Staircase in Toronto

The Baldwin Steps are a public outdoor staircase located in Toronto, Ontario, Canada dating from the 19th century. The Steps, which are constructed of stone and concrete, transcend a steep escarpment marking an ancient shoreline. The steps are named after the Baldwin family, which included Robert Baldwin, a former premier of Ontario, whose family were the first landowners. The Steps are also famous for appearing in the Scott Pilgrim graphic novels and its film adaptation, Scott Pilgrim vs. the World.

==History==

The Steps are located on the shore cliff of the ancient Lake Iroquois on a public right-of-way connecting two sections of Spadina Road. The sheerness of the cliff prevented the construction of Spadina Road directly down the escarpment. Instead a roadway crossing of the escarpment was cut a few hundred yards to the west. A set of wooden steps were installed to allow people to move through the area. The original wooden stairs were replaced with a permanent structure in 1913 along the Spadina Road Alignment. Along the top of the cliff some of Toronto's most exclusive homes were constructed including Casa Loma and Spadina House.
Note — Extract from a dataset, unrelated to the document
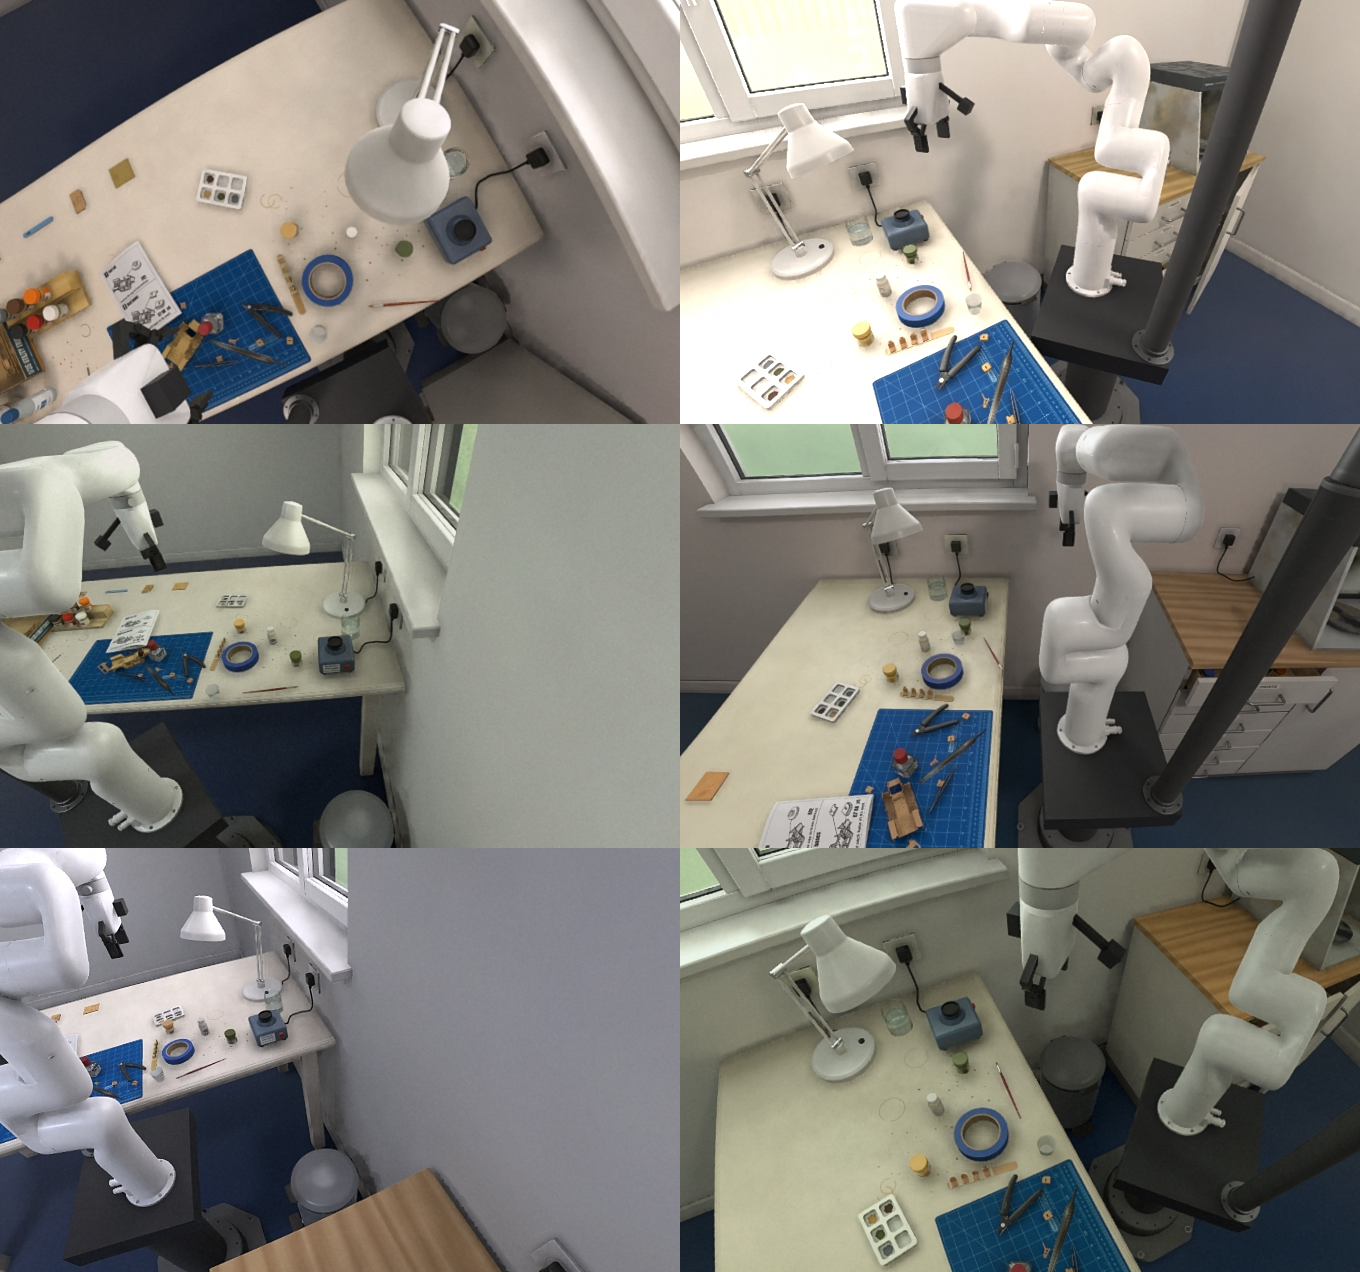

In the 1960s the proposed Spadina Expressway would have replaced the stairs site with a six-lane highway exiting from a tunnel to the north. The Expressway project was cancelled in 1971 by the Government of Ontario which, as part of the project, took the land of the stairs as their own property. In 1984, the land was leased to the City of Toronto for 99 years. In 1987, the City rebuilt the Steps site with new railings, concrete stairs and expanded landings, following the original zig-zag path up the cliff. At this time, the Steps were given the formal name of the "Baldwin Steps" to commemorate the Baldwin family which owned the land before it became a public pathway. There are 110 steps from street level to the top, not 134 as is cited on some architectural sites.